Brexit : Eurotunnel plonge en Bourse
Brexit : Eurotunnel plonge en Bourse
LE MONDE ECONOMIE
L’exploitant du tunnel sous la Manche affirme pourtant que ses activités ne seront pas affectées par l’issue du référendum.
Sortie du tunnel sous la Manche à Coquelles (Pas-de-Calais). | DENIS CHARLET / AFP
Aucune entreprise ne symbolise mieux le lien entre la Grande-Bretagne et le continent. Vendredi matin, comme un sismographe, l’action Eurotunnel a plongé de 34 % après les résultats du référendum organisé jeudi. Après avoir été longtemps incotable, sous l’effet d’un afflux d’ordres de vente, la valeur de la société a fondu en quelques minutes de 2,2 milliards d’euros. Le titre a ensuite légèrement remonté pour limiter la baisse à14 % en milieu de matinée.

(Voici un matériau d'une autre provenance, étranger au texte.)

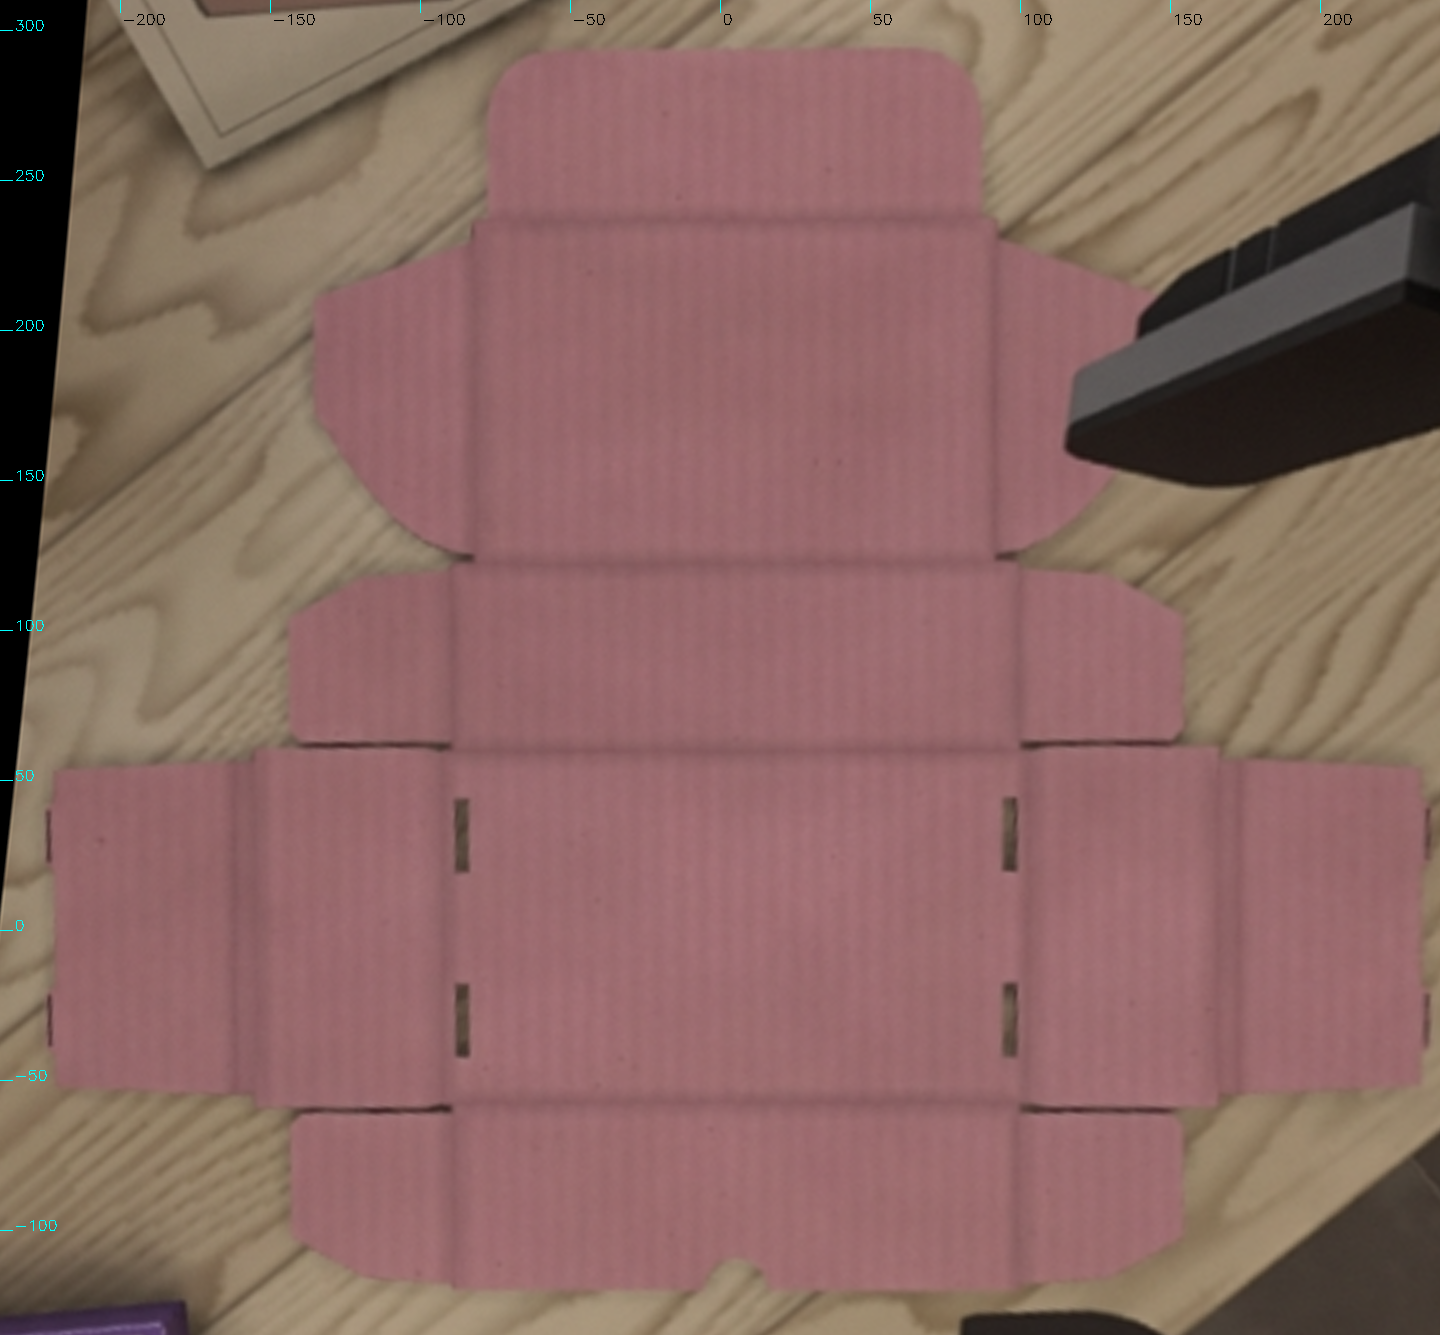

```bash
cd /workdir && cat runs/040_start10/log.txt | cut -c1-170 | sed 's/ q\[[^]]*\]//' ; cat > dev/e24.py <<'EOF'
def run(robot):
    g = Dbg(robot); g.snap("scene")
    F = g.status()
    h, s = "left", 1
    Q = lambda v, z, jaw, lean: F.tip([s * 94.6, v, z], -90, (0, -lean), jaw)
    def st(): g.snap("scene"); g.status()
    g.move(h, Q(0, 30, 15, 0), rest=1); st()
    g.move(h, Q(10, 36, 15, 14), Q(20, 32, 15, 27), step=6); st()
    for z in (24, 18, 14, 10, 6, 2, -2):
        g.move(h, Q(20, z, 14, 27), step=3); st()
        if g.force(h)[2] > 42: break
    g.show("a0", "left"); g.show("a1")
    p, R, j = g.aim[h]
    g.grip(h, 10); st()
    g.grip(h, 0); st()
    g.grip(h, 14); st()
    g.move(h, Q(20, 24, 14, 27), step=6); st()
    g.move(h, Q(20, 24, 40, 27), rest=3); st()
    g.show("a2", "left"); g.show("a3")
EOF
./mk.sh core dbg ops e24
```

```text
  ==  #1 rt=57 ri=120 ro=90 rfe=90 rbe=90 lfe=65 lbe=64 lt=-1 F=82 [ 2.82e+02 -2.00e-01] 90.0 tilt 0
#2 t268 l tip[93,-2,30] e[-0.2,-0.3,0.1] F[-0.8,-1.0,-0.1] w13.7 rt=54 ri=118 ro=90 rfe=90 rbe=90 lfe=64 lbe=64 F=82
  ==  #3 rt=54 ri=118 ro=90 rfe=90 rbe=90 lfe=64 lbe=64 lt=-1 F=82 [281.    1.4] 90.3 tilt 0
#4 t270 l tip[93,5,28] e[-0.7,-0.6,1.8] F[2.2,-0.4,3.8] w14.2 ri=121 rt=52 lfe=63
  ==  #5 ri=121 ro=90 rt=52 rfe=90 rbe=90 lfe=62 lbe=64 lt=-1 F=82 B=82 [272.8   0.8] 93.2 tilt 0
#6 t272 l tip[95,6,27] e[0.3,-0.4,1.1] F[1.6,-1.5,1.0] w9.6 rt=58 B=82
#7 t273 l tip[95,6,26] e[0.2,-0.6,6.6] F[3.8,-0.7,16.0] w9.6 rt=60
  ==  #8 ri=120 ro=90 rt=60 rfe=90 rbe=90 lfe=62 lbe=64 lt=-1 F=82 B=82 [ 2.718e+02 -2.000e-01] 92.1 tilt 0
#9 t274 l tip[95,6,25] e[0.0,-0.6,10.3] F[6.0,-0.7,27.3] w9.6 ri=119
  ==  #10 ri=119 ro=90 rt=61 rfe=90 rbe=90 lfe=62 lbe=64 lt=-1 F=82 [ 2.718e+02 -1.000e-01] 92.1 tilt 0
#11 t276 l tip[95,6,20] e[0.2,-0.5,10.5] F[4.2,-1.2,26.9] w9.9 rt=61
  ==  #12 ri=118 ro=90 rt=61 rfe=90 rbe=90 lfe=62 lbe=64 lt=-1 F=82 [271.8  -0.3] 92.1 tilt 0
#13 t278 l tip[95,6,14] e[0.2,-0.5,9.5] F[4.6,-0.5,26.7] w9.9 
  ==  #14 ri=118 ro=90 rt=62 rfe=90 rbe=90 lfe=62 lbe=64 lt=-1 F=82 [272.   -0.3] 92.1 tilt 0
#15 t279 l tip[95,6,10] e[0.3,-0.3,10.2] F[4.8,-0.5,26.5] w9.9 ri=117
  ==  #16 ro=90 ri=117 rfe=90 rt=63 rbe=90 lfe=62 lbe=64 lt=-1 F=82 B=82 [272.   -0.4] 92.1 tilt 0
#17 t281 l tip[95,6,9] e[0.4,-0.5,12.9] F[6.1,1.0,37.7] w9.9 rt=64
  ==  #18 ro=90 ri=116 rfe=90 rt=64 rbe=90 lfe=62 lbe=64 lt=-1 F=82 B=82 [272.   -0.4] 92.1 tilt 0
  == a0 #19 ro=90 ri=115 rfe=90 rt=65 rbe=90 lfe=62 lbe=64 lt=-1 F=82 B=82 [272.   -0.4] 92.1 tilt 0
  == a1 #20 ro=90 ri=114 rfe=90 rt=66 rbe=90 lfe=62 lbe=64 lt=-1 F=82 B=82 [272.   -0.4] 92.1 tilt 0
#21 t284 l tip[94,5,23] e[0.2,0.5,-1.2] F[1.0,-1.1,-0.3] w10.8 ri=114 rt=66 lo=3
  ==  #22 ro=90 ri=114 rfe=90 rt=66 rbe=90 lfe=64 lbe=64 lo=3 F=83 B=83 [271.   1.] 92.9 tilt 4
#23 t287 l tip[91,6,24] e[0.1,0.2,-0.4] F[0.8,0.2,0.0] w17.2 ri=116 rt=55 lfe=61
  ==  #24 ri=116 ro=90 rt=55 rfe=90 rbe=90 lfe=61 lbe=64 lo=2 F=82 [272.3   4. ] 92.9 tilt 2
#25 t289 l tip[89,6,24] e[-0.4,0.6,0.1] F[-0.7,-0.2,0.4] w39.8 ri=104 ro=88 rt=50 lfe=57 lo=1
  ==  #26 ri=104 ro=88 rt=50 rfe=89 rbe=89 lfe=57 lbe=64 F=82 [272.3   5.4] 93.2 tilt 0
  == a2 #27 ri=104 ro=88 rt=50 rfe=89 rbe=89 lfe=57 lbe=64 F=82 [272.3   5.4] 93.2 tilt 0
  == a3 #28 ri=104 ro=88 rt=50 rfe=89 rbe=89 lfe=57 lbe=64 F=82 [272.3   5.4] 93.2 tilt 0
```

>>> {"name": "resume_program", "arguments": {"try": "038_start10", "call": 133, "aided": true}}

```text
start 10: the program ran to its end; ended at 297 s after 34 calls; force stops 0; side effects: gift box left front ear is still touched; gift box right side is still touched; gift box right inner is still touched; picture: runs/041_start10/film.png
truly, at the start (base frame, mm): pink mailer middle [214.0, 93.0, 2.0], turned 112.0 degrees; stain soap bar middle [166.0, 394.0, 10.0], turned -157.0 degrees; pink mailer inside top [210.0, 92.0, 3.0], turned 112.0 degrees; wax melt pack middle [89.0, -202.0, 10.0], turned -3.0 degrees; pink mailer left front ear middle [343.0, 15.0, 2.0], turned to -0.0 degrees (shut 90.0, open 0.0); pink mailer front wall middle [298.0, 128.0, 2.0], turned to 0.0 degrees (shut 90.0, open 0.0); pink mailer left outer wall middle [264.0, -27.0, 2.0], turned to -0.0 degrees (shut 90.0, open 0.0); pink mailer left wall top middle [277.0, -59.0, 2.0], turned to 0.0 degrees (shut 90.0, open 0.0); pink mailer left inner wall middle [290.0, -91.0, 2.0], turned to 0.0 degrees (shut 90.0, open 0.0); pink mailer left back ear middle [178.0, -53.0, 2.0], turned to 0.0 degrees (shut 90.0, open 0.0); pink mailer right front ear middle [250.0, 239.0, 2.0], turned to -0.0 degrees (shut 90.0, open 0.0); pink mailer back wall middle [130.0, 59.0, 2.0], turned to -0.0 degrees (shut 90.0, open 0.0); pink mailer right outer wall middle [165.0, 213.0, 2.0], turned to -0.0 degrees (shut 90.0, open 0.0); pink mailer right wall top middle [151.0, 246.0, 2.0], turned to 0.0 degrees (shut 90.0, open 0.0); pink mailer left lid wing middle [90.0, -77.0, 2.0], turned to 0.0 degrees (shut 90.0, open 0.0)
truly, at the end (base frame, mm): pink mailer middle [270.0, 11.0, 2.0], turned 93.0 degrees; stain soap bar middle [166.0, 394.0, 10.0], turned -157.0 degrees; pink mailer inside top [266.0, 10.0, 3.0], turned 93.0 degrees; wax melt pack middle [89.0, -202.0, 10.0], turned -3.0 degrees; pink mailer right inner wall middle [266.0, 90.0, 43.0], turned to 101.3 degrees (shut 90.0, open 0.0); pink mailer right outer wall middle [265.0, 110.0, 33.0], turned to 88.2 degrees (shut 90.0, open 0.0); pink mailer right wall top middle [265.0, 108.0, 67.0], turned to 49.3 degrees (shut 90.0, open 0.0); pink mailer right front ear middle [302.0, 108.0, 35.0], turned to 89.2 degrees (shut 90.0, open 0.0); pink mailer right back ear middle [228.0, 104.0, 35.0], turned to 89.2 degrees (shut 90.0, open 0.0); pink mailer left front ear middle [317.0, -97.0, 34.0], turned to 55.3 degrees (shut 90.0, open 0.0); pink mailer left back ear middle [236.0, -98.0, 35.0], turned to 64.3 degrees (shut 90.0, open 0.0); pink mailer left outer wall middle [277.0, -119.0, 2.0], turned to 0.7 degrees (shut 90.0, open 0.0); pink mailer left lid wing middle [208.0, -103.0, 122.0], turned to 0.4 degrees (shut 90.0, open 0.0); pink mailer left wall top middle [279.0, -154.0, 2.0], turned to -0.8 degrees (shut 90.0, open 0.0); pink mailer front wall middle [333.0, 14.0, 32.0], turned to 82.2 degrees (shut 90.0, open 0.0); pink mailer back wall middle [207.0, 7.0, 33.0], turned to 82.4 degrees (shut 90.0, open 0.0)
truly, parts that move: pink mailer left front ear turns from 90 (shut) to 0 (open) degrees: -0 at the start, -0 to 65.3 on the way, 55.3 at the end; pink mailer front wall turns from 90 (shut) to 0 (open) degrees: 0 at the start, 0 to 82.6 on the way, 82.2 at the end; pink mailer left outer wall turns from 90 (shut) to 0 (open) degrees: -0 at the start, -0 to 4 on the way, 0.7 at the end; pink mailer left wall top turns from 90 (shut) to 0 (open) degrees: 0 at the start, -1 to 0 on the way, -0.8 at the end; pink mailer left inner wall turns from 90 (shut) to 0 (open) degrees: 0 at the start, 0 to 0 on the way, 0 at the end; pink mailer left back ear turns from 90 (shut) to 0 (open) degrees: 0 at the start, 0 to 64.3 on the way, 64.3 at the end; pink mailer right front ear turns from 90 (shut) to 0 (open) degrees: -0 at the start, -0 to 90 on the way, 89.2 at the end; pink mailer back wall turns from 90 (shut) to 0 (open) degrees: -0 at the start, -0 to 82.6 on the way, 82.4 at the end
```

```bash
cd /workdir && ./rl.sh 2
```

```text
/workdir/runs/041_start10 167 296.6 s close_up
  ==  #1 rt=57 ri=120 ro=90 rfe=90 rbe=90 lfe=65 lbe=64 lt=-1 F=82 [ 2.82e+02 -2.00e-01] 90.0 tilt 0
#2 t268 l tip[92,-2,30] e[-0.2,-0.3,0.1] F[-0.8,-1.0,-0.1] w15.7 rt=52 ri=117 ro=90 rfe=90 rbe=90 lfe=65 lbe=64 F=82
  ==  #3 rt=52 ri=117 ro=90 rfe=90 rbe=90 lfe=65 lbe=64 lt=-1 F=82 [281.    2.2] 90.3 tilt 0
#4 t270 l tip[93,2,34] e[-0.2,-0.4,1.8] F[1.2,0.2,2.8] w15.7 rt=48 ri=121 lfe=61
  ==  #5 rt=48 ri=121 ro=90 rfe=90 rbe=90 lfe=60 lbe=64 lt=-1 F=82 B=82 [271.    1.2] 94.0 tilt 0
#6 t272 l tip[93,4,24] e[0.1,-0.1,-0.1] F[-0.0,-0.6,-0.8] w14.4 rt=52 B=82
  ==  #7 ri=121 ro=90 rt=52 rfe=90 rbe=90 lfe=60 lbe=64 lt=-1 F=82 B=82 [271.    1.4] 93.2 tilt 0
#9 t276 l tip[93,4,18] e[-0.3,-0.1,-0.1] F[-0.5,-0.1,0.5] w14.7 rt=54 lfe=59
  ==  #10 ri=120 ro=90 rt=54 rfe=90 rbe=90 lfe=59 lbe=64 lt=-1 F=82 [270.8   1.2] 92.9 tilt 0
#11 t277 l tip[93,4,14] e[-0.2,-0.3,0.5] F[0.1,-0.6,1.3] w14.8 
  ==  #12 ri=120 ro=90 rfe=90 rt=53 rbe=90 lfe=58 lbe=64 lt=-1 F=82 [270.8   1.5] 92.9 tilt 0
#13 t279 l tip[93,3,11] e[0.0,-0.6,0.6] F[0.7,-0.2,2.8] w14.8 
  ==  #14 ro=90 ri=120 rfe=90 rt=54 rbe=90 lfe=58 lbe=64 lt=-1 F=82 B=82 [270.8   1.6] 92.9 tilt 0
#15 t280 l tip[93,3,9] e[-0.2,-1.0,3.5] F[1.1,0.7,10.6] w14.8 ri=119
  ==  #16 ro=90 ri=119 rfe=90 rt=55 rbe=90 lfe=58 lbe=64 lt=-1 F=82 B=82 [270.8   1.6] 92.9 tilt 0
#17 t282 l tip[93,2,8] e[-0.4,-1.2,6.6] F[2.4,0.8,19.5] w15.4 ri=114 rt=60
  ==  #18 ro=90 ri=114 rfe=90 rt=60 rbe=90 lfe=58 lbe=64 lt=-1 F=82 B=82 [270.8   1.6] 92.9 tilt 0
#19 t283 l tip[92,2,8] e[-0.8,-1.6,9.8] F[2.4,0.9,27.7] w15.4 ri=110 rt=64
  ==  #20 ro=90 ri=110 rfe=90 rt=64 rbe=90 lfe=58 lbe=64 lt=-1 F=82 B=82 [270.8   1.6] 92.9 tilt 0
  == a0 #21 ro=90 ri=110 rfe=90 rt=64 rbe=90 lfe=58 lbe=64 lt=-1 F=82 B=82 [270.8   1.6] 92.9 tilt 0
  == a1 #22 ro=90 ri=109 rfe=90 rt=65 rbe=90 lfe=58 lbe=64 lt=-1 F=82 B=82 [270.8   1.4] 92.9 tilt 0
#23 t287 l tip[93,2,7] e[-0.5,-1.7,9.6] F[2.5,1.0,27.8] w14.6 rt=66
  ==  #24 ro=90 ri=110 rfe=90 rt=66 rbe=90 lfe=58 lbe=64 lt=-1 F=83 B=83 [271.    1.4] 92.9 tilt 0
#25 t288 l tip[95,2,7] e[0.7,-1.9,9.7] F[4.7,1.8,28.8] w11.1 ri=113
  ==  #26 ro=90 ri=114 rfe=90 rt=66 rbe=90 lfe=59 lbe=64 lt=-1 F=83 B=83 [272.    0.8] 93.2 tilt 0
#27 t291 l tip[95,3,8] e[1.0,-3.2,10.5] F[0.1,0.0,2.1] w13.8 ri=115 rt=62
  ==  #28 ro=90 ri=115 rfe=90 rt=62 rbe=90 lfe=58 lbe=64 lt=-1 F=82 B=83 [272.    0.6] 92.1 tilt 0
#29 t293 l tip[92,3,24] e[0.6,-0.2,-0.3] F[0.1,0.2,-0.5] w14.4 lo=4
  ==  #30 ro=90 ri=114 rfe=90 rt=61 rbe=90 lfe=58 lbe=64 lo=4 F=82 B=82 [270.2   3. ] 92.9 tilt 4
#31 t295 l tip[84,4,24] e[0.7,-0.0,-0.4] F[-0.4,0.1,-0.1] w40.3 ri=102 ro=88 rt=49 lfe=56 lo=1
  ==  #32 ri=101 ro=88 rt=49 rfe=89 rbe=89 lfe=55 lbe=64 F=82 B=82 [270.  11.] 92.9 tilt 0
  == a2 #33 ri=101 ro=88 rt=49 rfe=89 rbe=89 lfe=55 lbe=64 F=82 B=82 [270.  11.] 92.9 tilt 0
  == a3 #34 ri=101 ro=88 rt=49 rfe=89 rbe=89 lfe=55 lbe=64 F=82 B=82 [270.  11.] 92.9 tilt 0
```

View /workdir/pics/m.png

Pour les investisseurs, la sortie des Britanniques de l’Union européenne ne peut qu’être néfaste à l’exploitant du tunnel sous la Manche, malgré les messages rassurants de son PDG : « L’issue du référendum ne devrait pas affecter les activités de la concession du tunnel sous la Manche et Groupe Eurotunnel maintient par conséquent ses objectifs », a affirmé Jacques Gounon dans un communiqué préventif, publié juste avant le début des transactions en bourse.
Depuis l’ouverture du tunnel en 1994, toute l’activité du groupe est liée aux relations de plus en plus nourries entre le Royaume-Uni et le reste de l’Europe. Aux yeux des analystes, la victoire du camp du « leave », la volonté d’indépendance marquée par les Britanniques, risquent donc de pénaliser directement Eurotunnel.
Hausse des prix pour les vacanciers britanniques
Comme l’expliquaient en avril les spécialistes de Kepler Cheuvreux, le groupe est fortement tributaire de la livre sterling et de l’économie britannique. Aujourd’hui, il risque de perdre sur ces deux terrains. Vendredi, le Brexit a immédiatement fait chuter de 10 % la livre sterling. Elle est tombée à son plus bas niveau depuis 1985 par rapport au dollar. Cette dévaluation va entraîner une forte hausse des prix pour les vacanciers britanniques à l’étranger. Elle ne peut donc que les inciter à moins bouger, donc à moins emprunter l’Eurostar ou les navettes qui passent dans le tunnel.
Quant à l’économie britannique, le divorce d’avec l’Europe risque de la faire souffrir. Il pourrait se traduire par une perte de richesse comprise entre 1,5 % et 5,5 % à l’horizon 2019, selon les dernières estimations du Fonds monétaire international (FMI). Si la Grande-Bretagne a moins de punch, elle enverra moins de camions sillonner les routes d’Europe, au détriment là encore d’Eurotunnel.
Cela fait plusieurs mois que la perspective d’un Brexit suscite des inquiétudes chez Eurotunnel, spécialement parmi les actionnaires. « Cela a indéniablement pesé sur l’action », relève l’analyste Nicolas Mora, d’Exane BNP Paribas. Le titre, qui ne cessait de grimper depuis des années, est tombé à moins de 9 euros en février, soit 37 % de moins qu’à son sommet, en avril 2015.
Le PDG Jacques Gounon a donc tenté de calmer le jeu, assurant qu’une sortie du Royaume-Uni n’aurait pas d’incidence majeure sur l’activité… et pourrait même favoriser Eurotunnel en ramenant des ventes détaxées à Calais. « Historiquement, le trafic de marchandises transmanche, le cœur de notre métier, a toujours été croissant, et il n’y a pas de raison que cela change », plaide-t-on au siège du groupe.
Quant à la chute de la livre, la direction se veut rassurante. En 22 ans de fonctionnement, « il n’y a eu aucune corrélation évidente entre le cours de la livre et le fait que nos marchés croissent de 2 % à 3 % par an », soulignait M. Gounon fin mai dans un entretien à Reuters. En outre, la baisse de la devise britannique doit alléger les frais financiers du groupe, dont la moitié de la dette est libellée en sterling. « Elle devrait aussi augmenter les coûts des concurrents maritimes et pourrait soutenir les exportations britanniques, ce qui compenserait les éventuels effets négatifs », souligne-t-on chez Eurotunnel.
Ces propos, et la bonne santé de l’entreprise, ont contribué à faire remonter le cours d’Eurotunnel, qui, à la veille du référendum, avait regagné 30 % depuis son creux de février. Une hausse effacée par le résultat du vote.